Sensitivity analysis

If sufficient trials are identified, we plan to conduct a sensitivity analysis comparing the results when we use all trials with high methodological quality; studies classified as having a 'low risk of bias' versus those identified as having a 'high risk of bias' in allocation concealment and blinding for the ACR improvement criteria of 50% (Higgins 2011a). We will explore the effects of imputation, and the effects when we conduct the meta‐analyses using the fixed‐effect model.

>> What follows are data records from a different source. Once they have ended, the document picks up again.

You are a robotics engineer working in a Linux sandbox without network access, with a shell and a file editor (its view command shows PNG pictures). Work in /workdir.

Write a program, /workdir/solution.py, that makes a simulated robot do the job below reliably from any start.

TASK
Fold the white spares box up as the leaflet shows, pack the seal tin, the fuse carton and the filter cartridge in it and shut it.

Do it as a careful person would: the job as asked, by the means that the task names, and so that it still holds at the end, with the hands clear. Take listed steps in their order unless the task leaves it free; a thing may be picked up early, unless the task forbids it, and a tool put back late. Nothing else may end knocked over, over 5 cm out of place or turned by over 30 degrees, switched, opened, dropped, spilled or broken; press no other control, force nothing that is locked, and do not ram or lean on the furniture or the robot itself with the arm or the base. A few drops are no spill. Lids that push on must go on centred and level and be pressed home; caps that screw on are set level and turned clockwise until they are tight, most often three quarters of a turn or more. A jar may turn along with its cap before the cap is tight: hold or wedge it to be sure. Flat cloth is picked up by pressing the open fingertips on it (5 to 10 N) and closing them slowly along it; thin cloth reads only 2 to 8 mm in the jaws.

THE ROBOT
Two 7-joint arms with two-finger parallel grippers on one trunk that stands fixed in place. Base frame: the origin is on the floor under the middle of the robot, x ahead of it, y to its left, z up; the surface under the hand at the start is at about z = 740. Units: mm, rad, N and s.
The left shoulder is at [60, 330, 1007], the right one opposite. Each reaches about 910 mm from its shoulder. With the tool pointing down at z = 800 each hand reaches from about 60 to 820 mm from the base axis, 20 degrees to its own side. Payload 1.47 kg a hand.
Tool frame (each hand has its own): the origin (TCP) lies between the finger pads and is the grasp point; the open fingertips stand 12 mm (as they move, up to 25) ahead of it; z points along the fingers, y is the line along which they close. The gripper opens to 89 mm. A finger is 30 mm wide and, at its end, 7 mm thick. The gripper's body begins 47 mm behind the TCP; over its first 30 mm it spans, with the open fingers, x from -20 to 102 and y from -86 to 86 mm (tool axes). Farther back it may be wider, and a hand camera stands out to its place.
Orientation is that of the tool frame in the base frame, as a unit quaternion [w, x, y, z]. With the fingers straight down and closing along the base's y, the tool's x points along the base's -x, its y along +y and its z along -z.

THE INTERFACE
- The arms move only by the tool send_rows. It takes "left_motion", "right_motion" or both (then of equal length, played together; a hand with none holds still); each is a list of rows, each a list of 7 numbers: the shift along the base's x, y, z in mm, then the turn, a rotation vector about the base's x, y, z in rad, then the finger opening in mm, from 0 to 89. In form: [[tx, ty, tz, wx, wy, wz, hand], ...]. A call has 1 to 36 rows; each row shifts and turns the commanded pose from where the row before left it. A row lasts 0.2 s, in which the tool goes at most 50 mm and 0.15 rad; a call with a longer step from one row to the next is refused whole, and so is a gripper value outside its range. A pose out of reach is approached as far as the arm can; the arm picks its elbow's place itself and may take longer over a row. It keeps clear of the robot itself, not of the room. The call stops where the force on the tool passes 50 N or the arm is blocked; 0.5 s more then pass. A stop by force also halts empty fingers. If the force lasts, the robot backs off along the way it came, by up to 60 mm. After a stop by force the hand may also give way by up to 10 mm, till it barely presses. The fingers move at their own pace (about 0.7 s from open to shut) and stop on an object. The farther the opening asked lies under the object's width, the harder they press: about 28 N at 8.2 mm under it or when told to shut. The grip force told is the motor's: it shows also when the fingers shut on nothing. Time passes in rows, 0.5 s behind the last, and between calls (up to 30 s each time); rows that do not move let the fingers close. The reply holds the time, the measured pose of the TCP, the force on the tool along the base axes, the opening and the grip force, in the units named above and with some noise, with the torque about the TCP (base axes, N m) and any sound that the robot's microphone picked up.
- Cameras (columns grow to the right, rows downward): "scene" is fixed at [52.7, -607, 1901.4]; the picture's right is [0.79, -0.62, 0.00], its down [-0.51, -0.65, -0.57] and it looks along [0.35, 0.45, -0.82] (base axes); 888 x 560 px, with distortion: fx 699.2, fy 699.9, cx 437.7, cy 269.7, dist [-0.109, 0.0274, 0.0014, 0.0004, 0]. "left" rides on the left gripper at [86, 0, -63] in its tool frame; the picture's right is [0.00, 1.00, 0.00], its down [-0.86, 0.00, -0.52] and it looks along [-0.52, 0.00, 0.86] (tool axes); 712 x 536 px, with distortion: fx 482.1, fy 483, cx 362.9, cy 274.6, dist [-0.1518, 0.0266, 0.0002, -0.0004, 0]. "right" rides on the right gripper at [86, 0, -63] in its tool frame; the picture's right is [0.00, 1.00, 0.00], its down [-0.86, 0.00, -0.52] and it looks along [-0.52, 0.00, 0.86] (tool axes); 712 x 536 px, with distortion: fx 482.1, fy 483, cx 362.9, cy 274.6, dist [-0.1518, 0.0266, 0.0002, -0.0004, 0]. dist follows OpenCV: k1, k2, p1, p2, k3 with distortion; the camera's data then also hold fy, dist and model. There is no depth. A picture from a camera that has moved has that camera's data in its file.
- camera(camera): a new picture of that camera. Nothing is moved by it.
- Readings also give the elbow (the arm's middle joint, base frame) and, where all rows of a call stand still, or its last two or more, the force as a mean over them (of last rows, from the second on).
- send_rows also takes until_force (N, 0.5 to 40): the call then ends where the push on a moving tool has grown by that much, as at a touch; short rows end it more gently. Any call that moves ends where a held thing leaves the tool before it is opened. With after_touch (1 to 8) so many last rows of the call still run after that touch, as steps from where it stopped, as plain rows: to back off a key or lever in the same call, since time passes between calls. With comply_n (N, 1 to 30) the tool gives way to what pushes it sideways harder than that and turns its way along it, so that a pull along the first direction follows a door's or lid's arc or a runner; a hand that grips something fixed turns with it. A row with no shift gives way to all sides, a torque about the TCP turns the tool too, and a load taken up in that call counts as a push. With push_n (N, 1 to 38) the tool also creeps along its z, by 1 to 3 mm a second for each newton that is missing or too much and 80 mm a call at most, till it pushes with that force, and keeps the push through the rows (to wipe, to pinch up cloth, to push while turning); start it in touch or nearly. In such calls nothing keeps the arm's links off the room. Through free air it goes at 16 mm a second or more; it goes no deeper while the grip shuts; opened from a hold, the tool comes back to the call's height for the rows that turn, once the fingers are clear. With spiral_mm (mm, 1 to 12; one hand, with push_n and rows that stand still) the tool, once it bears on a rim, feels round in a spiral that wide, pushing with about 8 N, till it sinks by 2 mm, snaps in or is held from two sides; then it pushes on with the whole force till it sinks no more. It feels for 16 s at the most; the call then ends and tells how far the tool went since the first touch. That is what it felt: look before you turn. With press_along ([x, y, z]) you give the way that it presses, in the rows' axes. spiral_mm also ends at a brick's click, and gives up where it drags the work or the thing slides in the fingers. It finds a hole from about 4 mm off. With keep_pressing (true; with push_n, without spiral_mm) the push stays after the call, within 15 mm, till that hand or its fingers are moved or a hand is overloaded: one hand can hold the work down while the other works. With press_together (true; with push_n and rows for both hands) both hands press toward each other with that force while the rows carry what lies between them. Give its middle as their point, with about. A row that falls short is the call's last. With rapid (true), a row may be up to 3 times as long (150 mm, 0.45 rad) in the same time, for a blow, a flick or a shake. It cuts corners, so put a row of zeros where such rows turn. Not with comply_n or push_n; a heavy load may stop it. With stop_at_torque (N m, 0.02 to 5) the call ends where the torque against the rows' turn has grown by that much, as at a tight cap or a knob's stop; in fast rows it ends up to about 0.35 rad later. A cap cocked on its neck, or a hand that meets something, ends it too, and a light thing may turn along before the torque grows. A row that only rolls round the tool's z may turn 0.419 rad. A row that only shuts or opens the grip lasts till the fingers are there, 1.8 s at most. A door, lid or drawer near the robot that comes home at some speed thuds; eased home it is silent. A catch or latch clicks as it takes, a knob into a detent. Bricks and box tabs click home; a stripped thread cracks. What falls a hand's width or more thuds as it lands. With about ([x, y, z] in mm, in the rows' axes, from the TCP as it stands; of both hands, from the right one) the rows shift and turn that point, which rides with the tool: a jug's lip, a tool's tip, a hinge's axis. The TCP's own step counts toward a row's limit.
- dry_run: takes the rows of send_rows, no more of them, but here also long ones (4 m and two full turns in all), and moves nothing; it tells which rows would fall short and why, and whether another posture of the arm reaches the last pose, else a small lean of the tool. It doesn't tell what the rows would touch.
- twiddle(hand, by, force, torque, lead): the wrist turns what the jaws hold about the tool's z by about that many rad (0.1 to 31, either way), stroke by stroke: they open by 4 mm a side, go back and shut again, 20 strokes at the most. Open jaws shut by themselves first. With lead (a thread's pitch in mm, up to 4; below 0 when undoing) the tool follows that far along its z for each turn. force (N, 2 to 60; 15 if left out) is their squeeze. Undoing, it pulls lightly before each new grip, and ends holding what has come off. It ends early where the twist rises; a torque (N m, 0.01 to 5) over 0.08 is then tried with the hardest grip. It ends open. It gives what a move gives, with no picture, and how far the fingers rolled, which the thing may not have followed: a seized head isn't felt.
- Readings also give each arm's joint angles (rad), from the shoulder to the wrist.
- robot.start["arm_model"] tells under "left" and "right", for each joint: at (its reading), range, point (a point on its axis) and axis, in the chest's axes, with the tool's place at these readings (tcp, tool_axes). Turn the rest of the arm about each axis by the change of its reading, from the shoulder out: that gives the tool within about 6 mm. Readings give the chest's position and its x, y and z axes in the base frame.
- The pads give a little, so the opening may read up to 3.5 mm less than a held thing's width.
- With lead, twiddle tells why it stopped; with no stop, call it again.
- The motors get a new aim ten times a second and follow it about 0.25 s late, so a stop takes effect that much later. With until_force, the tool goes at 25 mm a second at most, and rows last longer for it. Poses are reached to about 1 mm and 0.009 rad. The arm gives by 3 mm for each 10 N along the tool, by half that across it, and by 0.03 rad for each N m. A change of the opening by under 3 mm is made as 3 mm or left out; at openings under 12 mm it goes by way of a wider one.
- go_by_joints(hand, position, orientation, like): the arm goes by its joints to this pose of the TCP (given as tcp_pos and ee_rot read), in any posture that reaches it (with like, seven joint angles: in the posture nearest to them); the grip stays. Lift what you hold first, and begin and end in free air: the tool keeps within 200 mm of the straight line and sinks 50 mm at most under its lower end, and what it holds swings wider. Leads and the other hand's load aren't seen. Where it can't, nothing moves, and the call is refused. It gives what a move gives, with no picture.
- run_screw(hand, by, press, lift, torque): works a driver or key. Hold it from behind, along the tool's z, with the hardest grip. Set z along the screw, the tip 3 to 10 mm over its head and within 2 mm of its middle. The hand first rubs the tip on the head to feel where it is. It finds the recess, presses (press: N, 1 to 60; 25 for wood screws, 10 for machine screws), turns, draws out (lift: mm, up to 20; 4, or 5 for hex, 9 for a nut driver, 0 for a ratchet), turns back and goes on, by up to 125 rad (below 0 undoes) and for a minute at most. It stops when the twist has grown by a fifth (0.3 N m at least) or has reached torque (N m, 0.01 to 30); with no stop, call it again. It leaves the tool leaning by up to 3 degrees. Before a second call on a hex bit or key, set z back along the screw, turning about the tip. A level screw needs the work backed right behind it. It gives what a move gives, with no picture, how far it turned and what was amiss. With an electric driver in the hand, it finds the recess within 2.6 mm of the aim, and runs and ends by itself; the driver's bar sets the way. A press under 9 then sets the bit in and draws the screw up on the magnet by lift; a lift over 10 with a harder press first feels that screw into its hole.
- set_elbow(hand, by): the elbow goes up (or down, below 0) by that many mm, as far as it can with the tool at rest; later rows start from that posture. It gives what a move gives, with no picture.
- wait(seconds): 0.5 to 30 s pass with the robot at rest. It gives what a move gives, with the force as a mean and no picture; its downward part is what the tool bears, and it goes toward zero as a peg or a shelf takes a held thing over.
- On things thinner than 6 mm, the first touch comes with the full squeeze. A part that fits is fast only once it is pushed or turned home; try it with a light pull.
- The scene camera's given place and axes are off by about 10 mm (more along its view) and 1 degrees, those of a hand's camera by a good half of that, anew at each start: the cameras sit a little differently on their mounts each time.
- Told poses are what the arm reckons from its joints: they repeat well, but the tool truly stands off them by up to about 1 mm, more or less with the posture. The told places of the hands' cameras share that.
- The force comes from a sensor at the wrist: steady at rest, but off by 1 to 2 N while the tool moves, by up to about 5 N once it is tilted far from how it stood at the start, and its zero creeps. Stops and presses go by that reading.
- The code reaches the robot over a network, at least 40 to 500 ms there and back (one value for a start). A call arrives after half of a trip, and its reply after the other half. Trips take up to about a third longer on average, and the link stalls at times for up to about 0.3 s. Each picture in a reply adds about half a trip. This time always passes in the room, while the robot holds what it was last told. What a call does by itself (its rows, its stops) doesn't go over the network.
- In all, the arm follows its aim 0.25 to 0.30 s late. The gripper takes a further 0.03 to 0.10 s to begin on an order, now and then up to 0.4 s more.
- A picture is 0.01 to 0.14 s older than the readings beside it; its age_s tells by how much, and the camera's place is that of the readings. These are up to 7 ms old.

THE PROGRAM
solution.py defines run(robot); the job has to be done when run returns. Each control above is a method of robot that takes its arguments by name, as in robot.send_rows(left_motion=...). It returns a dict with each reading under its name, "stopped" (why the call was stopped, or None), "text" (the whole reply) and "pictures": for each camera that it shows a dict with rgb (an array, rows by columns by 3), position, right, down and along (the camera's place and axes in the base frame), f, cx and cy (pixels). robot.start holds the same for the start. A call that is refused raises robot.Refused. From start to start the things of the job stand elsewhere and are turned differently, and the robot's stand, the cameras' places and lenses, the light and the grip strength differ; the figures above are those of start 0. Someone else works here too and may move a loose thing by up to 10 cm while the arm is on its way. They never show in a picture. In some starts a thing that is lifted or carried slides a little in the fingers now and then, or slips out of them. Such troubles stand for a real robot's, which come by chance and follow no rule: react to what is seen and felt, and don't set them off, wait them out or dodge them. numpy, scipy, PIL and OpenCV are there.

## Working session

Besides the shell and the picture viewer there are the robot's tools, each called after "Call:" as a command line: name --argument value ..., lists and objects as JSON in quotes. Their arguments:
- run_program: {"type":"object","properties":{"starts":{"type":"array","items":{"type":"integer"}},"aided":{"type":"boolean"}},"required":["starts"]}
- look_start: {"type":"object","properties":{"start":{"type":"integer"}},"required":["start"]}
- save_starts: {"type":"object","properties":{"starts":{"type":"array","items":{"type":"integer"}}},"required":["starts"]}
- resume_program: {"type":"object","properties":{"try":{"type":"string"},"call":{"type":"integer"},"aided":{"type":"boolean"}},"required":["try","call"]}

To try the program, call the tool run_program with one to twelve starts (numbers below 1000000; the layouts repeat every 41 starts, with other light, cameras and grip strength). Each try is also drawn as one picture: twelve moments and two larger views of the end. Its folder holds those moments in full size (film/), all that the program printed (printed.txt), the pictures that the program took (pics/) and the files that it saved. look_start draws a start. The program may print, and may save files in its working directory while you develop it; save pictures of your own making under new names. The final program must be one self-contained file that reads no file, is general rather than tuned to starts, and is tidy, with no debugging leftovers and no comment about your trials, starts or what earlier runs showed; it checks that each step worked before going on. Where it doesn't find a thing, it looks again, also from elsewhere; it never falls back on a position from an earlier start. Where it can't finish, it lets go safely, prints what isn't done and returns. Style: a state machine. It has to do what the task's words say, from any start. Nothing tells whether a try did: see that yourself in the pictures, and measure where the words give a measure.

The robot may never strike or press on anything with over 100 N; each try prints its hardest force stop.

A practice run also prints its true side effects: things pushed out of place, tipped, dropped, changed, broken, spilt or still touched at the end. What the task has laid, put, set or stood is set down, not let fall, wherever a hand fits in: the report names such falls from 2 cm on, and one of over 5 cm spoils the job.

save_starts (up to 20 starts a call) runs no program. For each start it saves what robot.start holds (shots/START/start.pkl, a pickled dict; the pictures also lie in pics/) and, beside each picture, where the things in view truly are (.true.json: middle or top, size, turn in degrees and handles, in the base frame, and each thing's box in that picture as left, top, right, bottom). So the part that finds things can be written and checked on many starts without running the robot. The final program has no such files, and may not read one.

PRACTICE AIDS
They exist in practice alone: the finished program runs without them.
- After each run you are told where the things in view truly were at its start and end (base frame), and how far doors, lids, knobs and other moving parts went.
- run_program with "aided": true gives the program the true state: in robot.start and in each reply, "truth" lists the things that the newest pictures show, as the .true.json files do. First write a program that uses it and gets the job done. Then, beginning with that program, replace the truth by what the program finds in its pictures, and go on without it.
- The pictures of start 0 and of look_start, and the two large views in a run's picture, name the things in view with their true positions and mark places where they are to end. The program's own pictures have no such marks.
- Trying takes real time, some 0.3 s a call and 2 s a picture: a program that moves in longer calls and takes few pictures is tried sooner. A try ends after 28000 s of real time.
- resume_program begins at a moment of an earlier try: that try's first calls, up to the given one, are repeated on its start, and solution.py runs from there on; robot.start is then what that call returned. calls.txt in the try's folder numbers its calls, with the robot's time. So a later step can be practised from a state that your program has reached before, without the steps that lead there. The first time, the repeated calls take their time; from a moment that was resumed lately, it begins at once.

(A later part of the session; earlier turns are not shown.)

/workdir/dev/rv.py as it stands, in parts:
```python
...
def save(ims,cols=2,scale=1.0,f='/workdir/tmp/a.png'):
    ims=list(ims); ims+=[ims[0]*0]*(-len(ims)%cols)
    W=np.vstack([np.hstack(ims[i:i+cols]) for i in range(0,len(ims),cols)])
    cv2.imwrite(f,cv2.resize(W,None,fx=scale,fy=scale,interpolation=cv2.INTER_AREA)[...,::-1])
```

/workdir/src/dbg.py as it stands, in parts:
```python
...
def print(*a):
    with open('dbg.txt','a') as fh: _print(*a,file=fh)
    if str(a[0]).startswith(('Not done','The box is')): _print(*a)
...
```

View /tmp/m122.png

Interpreting results and reaching conclusions

We will follow the guidelines in the Cochrane Handbook of Systematic Reviews of Interventions for interpreting results, and will be aware of distinguishing a lack of evidence of effect from a lack of effect (Schünemann 2011b). We will base our conclusions only on findings from the quantitative or narrative synthesis of included studies for this review. We will avoid making recommendations for practice, and our implications for research will suggest priorities for future research and outline the remaining uncertainties in the area.